Des normes mondiales :

La mise en œuvre universelle de normes mondiales a fait de l’aviation un mode de transport sûr. Une approche semblable est essentielle durant cette période de crise afin de rétablir la connectivité aérienne à mesure que s’ouvrent les frontières et les économies. Les orientations du document « Takeoff »ont été élaborées avec la meilleure expertise des gouvernements et de l’industrie. Les compagnies aériennes les appuient sans réserve. Il faut maintenant une application des gouvernements.

« Takeoff » propose une approche par phases pour la relance de l’aviation et énonce un ensemble de mesures fondées sur le risque applicables à grande échelle. Selon les recommandations et les orientations des autorités de la santé publique, ces mesures vont réduire le risque de transmission de la COVID-19 durant les voyages.

Ces mesures sont les suivantes :

  • Distanciation physique dans la mesure du possible et mise en œuvre de « mesures adéquates fondées sur le risque quand la distanciation n’est pas possible, par exemple dans les cabines d’aéronef ».
  • Port du couvre-visage et du masque par les passagers et le personnel de l’aviation.
  • Assainissement et désinfection de toutes les zones comportant un potentiel de contacts humains et de contamination.
  • Surveillance de l’état de santé, ce qui pourrait inclure une autodéclaration avant et après le vol, ainsi que la surveillance de la température corporelle et l’examen visuel « par des professionnels de la santé ».
  • Suivi des contacts des passagers et des travailleurs : l’information à jour sur les contacts serait exigée dans le cadre de l’autodéclaration, et les interactions entre les passagers et les gouvernements se feraient au moyen des portails gouvernementaux.
  • Formulaire de déclaration de santé des voyageurs, incluant les autodéclarations conformément aux recommandations des autorités de santé publique compétentes. On devrait encourager l’utilisation d’outils électroniques pour éviter les documents papier.
  • Dépistage : si on peut obtenir des tests en temps réel, rapides et fiables. « Ces mesures à plusieurs niveaux devraient donner aux voyageurs et aux équipages la confiance nécessaire pour recommencer à prendre l’avion. Et nous sommes résolus à collaborer avec nos partenaires afin d’améliorer sans cesse ces mesures, en suivant l’évolution de la science médicale, de la technologie et de la pandémie elle-même ».

Ces mesures harmonisées à l’échelle mondiale et régionale, mutuellement reconnues, ne seront pas un fardeau économique indu et ne compromettront pas la sécurité et la sûreté de l’aviation civile.

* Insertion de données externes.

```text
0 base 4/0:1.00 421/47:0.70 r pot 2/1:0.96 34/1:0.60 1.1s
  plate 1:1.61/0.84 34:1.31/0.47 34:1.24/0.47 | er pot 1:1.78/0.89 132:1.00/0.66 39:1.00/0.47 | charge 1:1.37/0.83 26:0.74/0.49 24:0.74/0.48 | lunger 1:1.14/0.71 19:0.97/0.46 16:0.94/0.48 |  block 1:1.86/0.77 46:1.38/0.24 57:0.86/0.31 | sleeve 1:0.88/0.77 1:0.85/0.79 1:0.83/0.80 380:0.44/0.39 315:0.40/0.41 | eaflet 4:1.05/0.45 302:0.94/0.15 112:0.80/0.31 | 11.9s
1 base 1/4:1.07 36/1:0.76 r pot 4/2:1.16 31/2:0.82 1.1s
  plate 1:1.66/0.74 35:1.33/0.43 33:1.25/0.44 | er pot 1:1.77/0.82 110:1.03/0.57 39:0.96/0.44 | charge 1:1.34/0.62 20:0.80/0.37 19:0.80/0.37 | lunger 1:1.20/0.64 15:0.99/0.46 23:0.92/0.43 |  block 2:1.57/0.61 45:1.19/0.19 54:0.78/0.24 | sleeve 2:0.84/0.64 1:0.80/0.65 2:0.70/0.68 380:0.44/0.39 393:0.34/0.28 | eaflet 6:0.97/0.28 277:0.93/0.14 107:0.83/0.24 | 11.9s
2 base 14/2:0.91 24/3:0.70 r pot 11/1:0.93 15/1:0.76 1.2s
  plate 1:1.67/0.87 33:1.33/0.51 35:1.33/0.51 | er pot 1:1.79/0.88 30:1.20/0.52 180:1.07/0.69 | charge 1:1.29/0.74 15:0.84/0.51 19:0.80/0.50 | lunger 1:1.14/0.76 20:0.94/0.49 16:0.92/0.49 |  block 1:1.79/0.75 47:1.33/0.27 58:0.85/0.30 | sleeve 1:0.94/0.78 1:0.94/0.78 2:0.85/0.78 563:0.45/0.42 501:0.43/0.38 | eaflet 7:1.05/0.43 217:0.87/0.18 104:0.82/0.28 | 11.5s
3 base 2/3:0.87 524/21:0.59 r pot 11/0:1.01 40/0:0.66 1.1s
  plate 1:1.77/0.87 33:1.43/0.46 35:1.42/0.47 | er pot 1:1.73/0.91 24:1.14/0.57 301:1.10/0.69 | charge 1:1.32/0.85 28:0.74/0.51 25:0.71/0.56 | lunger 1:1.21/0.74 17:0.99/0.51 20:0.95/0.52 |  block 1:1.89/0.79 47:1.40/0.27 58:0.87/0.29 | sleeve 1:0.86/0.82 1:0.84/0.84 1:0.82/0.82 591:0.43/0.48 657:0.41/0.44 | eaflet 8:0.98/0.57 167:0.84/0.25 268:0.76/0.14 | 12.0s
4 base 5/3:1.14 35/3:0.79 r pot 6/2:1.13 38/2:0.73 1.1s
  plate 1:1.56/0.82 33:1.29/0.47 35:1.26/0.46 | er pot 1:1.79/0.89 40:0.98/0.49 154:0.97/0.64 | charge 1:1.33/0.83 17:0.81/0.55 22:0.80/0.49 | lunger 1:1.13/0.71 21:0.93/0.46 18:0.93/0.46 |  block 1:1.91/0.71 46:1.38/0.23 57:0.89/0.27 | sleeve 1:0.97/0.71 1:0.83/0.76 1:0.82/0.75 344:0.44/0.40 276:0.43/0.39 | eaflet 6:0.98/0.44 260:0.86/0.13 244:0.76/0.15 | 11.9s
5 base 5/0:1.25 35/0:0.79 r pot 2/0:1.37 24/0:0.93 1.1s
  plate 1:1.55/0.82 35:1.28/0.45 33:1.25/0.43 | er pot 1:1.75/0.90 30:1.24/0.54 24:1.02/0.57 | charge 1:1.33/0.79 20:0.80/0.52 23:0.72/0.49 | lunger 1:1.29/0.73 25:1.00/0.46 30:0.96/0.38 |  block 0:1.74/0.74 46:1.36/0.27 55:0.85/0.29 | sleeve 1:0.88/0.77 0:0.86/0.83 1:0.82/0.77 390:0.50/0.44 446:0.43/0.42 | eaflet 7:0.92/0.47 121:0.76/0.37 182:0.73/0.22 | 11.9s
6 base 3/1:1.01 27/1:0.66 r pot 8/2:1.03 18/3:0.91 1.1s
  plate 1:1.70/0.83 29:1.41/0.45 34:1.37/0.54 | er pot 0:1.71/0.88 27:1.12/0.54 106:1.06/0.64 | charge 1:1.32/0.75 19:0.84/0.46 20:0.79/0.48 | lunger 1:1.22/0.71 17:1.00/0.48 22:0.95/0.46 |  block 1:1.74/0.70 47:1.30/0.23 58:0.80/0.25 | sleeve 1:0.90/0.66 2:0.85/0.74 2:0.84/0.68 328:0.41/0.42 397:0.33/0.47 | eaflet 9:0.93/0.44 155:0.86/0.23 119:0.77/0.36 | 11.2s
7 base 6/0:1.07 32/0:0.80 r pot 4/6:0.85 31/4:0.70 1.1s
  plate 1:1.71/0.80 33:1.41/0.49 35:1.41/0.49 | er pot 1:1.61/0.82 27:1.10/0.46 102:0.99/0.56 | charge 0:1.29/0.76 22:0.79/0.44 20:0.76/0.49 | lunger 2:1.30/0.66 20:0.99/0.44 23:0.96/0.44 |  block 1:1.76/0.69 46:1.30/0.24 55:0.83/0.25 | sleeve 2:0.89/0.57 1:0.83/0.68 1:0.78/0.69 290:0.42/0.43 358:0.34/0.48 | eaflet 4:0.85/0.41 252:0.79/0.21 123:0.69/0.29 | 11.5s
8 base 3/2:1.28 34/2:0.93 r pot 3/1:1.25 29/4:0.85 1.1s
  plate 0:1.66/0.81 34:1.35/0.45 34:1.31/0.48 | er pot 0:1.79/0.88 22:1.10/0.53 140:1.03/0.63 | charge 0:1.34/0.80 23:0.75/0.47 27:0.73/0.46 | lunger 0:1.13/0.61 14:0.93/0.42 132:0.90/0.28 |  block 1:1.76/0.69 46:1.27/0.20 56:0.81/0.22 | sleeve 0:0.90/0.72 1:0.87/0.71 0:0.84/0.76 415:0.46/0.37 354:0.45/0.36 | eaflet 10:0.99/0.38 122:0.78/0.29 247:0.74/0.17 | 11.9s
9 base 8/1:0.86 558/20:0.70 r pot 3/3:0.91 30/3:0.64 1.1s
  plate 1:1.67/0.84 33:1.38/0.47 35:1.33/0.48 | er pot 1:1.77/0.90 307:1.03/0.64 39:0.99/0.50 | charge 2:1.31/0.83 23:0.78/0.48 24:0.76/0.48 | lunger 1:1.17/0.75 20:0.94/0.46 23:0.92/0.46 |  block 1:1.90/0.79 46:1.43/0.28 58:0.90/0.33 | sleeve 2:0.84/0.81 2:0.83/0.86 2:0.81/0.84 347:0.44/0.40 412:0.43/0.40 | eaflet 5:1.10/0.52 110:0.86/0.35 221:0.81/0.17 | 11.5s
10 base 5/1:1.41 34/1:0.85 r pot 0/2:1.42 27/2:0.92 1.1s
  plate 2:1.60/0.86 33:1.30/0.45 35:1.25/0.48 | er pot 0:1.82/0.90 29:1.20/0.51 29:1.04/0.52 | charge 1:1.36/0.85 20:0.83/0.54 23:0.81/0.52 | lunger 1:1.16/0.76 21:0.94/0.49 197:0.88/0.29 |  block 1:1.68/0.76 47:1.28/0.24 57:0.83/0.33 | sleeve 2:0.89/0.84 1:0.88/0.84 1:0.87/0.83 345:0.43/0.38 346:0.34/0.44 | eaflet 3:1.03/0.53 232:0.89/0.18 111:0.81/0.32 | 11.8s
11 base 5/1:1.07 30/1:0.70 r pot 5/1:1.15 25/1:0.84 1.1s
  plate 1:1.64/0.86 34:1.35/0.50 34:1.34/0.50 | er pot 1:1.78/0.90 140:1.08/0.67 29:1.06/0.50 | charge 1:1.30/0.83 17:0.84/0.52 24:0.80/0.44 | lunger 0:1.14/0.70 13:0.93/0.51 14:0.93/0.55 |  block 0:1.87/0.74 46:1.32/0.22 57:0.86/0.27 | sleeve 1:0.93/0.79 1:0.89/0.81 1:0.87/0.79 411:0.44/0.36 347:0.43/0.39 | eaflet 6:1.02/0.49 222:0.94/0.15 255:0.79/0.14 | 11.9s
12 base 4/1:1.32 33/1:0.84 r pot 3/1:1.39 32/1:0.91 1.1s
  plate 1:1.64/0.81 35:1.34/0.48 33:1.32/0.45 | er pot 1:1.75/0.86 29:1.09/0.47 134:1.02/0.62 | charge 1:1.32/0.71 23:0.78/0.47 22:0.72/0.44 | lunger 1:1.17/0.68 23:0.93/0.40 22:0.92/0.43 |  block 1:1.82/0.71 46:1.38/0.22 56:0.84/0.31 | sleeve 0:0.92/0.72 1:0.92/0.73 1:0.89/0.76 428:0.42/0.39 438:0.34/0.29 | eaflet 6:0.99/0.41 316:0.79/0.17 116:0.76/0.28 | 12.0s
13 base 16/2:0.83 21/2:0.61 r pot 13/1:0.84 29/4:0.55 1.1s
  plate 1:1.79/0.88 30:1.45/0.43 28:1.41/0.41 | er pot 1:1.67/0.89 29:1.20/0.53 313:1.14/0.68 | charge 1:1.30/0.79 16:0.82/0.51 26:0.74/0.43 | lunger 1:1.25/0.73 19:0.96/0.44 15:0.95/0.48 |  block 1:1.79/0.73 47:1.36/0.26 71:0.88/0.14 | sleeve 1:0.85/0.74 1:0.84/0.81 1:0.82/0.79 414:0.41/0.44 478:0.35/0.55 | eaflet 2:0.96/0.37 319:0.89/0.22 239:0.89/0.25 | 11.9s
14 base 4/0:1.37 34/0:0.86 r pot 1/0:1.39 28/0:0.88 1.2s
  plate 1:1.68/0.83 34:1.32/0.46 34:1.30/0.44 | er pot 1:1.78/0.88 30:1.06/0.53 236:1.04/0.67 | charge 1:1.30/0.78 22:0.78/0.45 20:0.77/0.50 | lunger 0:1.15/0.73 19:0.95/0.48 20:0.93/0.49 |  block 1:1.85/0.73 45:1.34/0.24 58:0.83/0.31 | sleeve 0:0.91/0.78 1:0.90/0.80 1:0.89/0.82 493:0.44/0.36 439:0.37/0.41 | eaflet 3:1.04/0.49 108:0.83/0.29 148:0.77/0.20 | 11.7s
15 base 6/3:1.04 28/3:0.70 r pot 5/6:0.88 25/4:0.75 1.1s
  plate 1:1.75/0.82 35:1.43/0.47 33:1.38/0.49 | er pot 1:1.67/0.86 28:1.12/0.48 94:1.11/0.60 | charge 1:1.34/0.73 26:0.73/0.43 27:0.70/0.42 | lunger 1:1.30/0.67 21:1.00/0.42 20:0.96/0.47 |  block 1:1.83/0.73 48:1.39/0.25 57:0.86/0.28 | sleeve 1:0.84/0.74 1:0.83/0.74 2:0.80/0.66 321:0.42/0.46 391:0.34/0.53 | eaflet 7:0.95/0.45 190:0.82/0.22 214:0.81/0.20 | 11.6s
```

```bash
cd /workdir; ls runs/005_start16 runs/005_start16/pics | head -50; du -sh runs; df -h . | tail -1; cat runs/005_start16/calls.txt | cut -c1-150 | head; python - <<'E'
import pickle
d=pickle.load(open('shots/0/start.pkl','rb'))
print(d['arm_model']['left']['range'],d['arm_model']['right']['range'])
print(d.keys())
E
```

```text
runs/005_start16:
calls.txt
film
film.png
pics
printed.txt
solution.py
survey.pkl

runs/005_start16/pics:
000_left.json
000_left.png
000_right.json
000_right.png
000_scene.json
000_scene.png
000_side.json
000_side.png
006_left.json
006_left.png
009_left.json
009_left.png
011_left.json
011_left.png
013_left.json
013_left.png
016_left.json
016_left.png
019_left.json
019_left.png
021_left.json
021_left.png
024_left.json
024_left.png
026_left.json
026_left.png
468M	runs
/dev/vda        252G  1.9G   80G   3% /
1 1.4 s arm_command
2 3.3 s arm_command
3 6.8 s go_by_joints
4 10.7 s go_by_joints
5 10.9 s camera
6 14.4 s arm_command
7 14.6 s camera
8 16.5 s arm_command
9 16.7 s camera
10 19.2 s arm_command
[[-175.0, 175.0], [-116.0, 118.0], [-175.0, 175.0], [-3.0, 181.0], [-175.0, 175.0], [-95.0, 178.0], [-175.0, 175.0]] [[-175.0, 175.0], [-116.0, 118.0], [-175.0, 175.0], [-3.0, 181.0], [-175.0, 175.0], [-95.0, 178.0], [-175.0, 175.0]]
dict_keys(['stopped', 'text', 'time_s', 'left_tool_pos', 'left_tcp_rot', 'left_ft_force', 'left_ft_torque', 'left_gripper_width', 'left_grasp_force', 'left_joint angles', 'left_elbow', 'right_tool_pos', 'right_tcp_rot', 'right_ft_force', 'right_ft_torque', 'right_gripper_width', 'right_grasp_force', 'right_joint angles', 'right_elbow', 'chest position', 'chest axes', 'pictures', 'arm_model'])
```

Le rapport mentionne aussi que les mesures d’atténuation du risque lié à la COVID-19 « devraient être souples et bien ciblées pour qu’une industrie aérienne dynamique et compétitive stimule la reprise économique ».

Les transporteurs très actifs :

Afin de préparer la relance du trafic passagers, les compagnies aériennes suivent les recommandations de l’OACI et de l’IATA. Mais de leur côté, les transporteurs préparent de programmes d’information spécifique destinés aux passagers. Ces initiatives doivetn permettre de rassurer les passagers à l’aide de guide facile de compréhension mettant en évidence les normes élevées de propreté, de santé et d'hygiène appliquées à chaque étape du parcours du passagers. Cela comprend l'hygiène culinaire dans les installations de restauration de la compagnie aérienne et le laboratoire d'analyse des aliments, le nettoyage en profondeur de la cabine de l'avion, l'enregistrement, le contrôle sanitaire, l'embarquement, l'expérience et le produit en vol, l'interaction de l'équipage, l'arrivée et le transport terrestre. Des informations complètes sur ces mesures de santé et d'hygiène de voyage sont disponibles sur les sites des compagnies aériennes. (Sources IATA/OACI)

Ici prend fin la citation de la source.